14 yaşlarındaydık bi dolmuşta, hamile bir kadın bindi ,oturacak yer yok, pejo minübüslerin tekerlerinin üzerine bir oturmalık uydurulmuştur genelde, kadın da orada oturmalık olduğundan emin ,oturmalığın olması gereken yere kadar epey mucadele verdi ve tamam rahatladı derken oturmalığın olmadığını farketti, ama artık çok geçti, biz dolmuşun en arkasında o kadar çok gülmemek için kendimizi kastıkki terler içinde kalmıştık, kadın düştüğünde ilk şaşkınlık yaşamadan yardım etmeye çalışan yine bir kadındı. endişeliydi üstelik. o duruma gülen biz gibi biri o haline utanmalı öncelikle kabul etmek lazım.
insanların rezil hallerine hiç gülmeyen insanların hallerine ne demeli, onlar o durumlara düştüğünde utanç duymayacaklarmıydı? bence rezillikten ,utanmadan ziyade galiba o anın şaşkınlığıyla kendilerinde zuhur eden 'hayır ben istemeden oldu'yu insanlara ikna çabasının gözlerine yansıyan yada 'yansıdığı farzedilen' bönlüğüne gülünüyor olabilir :)
Ne diyorum ben? :/ (...) Bence uzun falan olmamış.Hatta o kadar güzel olmuşki ; iyiki okumuşum sevgili TunçAy.Yazınızı okurken ve de okuyup bittikten sonra ben de düşündüm.Aslında ben de herşeye gülerim galiba :/Evet evet... herşeye gülerim :)) Neden mi?
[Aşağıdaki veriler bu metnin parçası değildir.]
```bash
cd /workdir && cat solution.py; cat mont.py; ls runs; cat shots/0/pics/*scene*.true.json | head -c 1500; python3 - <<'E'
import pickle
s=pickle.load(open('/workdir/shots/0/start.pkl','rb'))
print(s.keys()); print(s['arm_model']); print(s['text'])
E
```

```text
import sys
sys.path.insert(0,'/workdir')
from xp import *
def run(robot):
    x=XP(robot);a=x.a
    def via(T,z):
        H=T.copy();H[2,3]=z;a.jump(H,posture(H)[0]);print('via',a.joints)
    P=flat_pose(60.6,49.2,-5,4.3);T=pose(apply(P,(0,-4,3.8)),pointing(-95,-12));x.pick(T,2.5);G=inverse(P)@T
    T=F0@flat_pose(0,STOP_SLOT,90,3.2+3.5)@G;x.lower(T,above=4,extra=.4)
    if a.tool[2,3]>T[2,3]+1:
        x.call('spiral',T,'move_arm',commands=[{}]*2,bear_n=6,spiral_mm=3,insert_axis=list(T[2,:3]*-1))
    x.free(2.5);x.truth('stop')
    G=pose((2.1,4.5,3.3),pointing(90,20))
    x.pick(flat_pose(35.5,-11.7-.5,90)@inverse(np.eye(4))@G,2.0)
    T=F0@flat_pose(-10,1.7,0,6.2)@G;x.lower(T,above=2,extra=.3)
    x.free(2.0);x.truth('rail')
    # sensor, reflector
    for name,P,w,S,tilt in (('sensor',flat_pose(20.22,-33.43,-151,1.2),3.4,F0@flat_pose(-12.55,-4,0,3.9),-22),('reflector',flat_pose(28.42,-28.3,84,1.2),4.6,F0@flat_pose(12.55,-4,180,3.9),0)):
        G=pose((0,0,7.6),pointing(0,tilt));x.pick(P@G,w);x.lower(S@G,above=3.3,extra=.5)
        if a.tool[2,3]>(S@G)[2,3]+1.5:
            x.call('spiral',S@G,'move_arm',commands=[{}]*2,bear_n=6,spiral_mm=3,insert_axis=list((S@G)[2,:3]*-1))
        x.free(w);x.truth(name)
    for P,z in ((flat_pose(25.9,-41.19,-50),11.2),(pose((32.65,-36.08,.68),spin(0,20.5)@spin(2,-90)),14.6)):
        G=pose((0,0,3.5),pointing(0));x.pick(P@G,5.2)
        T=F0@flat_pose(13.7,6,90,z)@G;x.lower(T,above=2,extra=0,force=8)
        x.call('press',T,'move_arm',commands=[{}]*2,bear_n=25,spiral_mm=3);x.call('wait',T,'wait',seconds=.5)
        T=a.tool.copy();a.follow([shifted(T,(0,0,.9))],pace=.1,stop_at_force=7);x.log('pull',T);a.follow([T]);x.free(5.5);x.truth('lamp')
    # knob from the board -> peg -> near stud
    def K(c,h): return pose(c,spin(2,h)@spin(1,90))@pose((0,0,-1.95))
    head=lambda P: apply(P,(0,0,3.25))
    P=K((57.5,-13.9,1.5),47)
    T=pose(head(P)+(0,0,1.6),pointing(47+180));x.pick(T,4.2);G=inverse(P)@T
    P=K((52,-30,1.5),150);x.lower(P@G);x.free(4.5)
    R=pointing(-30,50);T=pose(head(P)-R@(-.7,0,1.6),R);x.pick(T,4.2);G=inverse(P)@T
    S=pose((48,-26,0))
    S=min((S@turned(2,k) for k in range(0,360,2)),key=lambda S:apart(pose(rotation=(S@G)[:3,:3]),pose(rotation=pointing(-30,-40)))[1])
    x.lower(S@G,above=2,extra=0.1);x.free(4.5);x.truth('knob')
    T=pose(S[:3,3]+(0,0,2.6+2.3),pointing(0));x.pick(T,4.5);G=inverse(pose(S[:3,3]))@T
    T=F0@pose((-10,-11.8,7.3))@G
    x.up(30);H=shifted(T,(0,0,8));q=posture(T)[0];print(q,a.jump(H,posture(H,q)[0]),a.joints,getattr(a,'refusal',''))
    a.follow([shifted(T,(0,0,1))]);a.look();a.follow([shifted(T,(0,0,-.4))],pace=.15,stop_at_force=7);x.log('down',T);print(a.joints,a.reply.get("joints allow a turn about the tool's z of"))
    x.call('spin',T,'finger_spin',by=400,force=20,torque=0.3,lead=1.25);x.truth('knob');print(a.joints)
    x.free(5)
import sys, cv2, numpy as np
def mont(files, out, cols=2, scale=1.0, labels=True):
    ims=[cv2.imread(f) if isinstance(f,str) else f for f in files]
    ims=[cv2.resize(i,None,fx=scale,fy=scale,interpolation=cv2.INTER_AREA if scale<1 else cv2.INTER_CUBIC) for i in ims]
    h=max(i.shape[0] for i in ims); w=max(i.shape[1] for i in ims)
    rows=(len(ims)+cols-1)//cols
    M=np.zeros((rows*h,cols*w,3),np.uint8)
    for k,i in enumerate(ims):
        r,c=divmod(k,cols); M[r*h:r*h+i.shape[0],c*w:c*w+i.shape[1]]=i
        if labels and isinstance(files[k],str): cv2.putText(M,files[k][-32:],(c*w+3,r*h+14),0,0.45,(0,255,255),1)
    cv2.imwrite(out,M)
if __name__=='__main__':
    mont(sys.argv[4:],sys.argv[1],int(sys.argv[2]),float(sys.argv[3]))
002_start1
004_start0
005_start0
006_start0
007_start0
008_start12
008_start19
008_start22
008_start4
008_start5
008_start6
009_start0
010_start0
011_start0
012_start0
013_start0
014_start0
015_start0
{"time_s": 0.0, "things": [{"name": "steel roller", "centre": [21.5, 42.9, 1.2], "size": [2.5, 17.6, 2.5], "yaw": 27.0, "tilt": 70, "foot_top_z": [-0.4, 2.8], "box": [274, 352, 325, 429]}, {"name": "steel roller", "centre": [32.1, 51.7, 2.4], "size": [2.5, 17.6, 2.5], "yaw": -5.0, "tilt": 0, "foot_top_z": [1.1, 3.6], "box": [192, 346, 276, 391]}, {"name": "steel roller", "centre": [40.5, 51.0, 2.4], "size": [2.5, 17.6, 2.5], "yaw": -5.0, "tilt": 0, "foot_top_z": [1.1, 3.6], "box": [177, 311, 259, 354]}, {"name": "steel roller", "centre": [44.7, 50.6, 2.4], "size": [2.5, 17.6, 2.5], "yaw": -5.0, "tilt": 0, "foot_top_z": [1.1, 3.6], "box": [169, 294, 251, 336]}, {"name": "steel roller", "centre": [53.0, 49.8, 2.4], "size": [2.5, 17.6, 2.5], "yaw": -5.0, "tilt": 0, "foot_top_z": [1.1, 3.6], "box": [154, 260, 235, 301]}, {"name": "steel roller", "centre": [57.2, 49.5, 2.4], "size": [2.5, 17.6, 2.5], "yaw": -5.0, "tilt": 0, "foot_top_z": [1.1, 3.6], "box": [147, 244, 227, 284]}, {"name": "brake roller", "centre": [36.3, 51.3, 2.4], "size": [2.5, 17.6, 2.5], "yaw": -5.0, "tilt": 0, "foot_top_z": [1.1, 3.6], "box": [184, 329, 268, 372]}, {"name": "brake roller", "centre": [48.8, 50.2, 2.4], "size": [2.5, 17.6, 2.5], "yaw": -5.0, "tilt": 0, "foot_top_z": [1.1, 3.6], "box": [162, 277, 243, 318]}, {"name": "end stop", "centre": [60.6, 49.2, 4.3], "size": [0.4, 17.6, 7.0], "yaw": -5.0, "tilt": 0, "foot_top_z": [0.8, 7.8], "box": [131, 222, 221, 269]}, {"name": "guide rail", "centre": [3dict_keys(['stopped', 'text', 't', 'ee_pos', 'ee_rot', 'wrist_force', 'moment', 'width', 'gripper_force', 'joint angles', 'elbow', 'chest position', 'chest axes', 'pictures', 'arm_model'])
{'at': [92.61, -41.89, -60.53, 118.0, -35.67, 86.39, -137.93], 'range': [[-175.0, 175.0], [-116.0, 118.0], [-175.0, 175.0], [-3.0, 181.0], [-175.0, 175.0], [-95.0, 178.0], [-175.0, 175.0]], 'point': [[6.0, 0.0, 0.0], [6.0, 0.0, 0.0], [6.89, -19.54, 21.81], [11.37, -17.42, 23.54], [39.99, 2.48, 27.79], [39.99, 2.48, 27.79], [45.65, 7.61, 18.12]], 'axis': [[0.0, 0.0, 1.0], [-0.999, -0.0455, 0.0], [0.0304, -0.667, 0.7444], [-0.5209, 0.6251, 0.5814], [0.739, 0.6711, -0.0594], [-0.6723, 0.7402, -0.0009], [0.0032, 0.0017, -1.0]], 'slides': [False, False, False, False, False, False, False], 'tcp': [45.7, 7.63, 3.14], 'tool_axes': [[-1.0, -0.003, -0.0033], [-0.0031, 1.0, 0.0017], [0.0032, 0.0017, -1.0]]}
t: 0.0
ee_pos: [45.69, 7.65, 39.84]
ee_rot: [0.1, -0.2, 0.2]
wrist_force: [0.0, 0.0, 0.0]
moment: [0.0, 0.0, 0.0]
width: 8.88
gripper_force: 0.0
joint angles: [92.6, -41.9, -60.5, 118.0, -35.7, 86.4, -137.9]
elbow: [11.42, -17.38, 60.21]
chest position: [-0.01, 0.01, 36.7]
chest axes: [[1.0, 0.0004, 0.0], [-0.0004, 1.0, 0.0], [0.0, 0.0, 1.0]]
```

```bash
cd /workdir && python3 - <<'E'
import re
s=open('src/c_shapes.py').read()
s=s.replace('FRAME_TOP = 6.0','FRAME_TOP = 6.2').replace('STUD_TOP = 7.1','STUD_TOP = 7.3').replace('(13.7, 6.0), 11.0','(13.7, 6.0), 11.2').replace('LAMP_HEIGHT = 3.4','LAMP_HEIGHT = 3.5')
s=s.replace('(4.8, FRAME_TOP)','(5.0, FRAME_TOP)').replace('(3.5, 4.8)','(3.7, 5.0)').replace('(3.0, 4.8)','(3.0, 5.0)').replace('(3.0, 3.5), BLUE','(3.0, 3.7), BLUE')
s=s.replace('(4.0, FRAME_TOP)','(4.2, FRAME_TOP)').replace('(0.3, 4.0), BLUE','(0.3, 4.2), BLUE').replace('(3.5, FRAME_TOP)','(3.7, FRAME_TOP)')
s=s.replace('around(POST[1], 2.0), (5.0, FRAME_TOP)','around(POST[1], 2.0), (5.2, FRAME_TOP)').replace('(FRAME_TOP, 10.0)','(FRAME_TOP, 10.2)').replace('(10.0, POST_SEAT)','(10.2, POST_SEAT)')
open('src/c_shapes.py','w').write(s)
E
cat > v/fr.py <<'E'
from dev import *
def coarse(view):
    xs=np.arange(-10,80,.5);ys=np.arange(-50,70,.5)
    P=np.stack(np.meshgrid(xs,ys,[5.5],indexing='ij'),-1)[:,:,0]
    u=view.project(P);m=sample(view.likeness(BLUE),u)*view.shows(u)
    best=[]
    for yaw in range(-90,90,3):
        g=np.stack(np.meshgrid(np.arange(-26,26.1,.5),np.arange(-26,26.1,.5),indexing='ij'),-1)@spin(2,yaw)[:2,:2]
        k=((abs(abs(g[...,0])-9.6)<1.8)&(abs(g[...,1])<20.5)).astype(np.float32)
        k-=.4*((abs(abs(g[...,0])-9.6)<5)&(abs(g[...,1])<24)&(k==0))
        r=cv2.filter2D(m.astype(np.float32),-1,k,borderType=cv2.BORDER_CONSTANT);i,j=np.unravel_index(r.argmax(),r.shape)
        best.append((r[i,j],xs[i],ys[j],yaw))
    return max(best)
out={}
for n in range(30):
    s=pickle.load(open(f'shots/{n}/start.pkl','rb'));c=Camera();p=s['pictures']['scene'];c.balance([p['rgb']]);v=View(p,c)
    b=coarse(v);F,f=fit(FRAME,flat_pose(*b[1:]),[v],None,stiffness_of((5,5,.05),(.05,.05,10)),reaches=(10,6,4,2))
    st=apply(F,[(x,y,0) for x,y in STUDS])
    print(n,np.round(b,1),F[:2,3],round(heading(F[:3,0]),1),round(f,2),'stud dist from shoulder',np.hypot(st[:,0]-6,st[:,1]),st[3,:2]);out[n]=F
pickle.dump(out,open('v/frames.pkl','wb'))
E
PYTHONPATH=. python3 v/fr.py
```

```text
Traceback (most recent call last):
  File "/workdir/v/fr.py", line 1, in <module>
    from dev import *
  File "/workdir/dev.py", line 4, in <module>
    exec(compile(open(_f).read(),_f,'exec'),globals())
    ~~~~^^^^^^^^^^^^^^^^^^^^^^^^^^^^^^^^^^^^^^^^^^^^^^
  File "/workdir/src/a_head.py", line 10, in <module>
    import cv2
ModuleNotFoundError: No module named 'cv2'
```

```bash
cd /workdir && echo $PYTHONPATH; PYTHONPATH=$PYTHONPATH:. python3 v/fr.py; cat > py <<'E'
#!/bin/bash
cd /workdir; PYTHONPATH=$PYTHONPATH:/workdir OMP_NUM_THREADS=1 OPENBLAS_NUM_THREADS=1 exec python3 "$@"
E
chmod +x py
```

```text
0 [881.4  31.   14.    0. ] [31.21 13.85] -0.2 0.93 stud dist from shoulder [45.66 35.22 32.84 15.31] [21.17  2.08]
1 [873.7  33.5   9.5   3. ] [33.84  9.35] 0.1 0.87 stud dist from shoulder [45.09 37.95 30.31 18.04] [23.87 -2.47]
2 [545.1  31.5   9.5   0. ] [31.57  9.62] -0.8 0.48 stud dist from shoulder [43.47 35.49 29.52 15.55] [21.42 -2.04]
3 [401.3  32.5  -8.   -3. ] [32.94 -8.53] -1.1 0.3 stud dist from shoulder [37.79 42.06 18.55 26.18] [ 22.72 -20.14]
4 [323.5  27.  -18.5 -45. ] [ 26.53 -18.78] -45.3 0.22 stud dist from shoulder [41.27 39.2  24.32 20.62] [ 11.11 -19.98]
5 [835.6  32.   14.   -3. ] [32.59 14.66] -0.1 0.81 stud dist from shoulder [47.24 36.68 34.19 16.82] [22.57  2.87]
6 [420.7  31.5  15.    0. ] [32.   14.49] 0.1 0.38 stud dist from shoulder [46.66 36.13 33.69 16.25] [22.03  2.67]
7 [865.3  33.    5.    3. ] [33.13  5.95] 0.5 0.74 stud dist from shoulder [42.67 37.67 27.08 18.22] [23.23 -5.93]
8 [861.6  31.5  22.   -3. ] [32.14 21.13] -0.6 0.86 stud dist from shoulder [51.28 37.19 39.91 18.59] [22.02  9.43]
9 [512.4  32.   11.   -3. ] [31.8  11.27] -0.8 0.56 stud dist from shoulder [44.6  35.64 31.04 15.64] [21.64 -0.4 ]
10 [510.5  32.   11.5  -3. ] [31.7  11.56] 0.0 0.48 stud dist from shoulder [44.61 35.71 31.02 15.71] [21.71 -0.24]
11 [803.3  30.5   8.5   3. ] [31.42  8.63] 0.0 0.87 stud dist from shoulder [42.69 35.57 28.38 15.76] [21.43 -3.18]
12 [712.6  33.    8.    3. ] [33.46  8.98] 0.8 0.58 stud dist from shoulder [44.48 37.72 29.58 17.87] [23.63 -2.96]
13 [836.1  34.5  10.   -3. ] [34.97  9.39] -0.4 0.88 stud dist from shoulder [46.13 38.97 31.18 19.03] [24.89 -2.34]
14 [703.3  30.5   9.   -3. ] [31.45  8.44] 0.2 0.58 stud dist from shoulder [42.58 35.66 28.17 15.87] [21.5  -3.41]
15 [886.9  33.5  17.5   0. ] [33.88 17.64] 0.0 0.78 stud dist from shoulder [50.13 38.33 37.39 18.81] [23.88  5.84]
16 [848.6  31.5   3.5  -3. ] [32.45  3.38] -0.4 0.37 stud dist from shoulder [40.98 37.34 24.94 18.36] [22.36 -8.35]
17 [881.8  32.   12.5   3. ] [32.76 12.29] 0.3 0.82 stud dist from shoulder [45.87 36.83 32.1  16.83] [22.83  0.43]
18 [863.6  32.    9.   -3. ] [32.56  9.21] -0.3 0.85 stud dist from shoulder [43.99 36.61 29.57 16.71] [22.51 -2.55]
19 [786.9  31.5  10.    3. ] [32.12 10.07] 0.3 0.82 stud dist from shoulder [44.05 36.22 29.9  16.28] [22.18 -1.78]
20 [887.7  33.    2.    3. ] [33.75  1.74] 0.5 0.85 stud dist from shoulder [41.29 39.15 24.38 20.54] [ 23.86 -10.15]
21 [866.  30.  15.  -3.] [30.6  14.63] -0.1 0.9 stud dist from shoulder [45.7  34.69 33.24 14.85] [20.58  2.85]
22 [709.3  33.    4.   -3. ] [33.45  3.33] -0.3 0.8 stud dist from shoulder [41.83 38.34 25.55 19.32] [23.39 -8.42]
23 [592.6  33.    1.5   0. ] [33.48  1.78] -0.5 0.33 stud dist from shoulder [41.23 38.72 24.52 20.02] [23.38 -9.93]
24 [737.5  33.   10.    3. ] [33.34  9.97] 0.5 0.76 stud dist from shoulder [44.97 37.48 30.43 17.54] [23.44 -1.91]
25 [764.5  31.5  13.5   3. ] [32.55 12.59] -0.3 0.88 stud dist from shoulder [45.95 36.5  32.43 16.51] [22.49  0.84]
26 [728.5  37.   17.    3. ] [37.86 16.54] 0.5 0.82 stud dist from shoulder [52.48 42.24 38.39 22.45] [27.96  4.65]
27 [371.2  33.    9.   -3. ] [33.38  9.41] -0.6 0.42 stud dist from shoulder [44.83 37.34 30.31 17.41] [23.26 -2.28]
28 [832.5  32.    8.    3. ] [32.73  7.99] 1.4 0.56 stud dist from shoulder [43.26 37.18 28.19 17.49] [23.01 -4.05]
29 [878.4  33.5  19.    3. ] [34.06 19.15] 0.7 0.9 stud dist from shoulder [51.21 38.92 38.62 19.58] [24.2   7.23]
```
Bence ; insan kendini güldüğü durum içinde hissedince ya da hayal edince güler :) Yani haklısın galiba güldüğümüz durumlar içinde mutlaka bizden bir parça var.Hatta Sevgili laledevri 'nin yorumunu okurken bile gülmekten kırılıp geçtim yani... Sonra da ben deli miyim diye düşündüm.Neyse gerçekten çok hoş bir yazıydı harcadığınız emeğe değerdi yani.Yazınızı okurken çok ama çooookkk eğlendim inanın ki ! ( Özellikle çorap bölümünde ) Bana aynı soru sorulsaydı galiba ben de sondaki cevabı verirdim :)) Tebrikler ...
neden güleriz.valla ben her şeye gülerim.kendi düşmeme bile.
otobüste ön koltukta oturan adamın kel kafasına bakar ve şap diye vurmak isterim.
vurduğumu düşünür ve kendi kendime gülerim.yere eğilip bir şey almak için uzanan kişiyi görünce hele ille tekme atmak gelir içimden.ay şu adama bir tekme atsam küt yere yuvarlansa diye düşünürken yine alır bir gülme.
ya da aklıma komik bişey gelir sokakta yine gülerim.
ben de mi deliyim.
yani ne olursa olsun bırakın görmeyi düşünmek bile yeter benim gülmeme.